[see grading / evaluation grid]

There are many possible ways to begin your summary. A solid introduction, for example, might echo Lee’s own, use a real-world example to capture the tensions she describes, or frame the broader assumptions lying behind Sue-Im Lee’s article: namely, that while poststructuralist critique prides itself on tearing down essential, objective truths that do more harm than good, we can’t just get rid of these concepts. We need a sense of history and identity and selfhood and universal good. These concepts help define us and direct us. Rather than get rid of these concepts, we need to use that contextual creativity–that response-ability–that Nealon and Giroux talk about–to take possession of these concept anew.

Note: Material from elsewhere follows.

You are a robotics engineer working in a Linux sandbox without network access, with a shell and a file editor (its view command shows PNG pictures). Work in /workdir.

The intro will also want to offer a clear re-statement of Lee’s thesis, which will look like a very miniature version of her argument. This might take 2-4 sentences. Think of this thesis as a map or mirror for the coming summary: it should anticipate and reflect both the organization and content of what follows.

ORGANIZATIONAL OPTIONS (stemming from our in-class conversation). This is one possible option–there are others as well: 


  • Critique of “global village” (unidirectional) universalism by theorists (the first part of the critical conversation)
  • Critique of same by specific characters (Emi, Bobby/Rafaela, Buzzworm/Arcangel)


  •  Theoretical recuperation (the second part of the critical conversation)
  • Character-driven recuperation: Manzanar and Romantic Universalism


Necessary / Impossible Dialectic: what purpose toes Romantic Universalism serve if it is impossible? Note Lee’s qualifications of her own argument.


Emi’s deep skepticism about any collective identity? Gabe’s dangerous embodiment of a unidirectional globalist we in his relationship with Rafaela? Buzzworm’s encampment as a problematic example of the “instant” of Romantic Universalism that ends in horrible violence? How Lee ignores the anti-climactic conclusion to the wrestling match (counting money)? We came up with a number of great ideas in class: this part is wide open!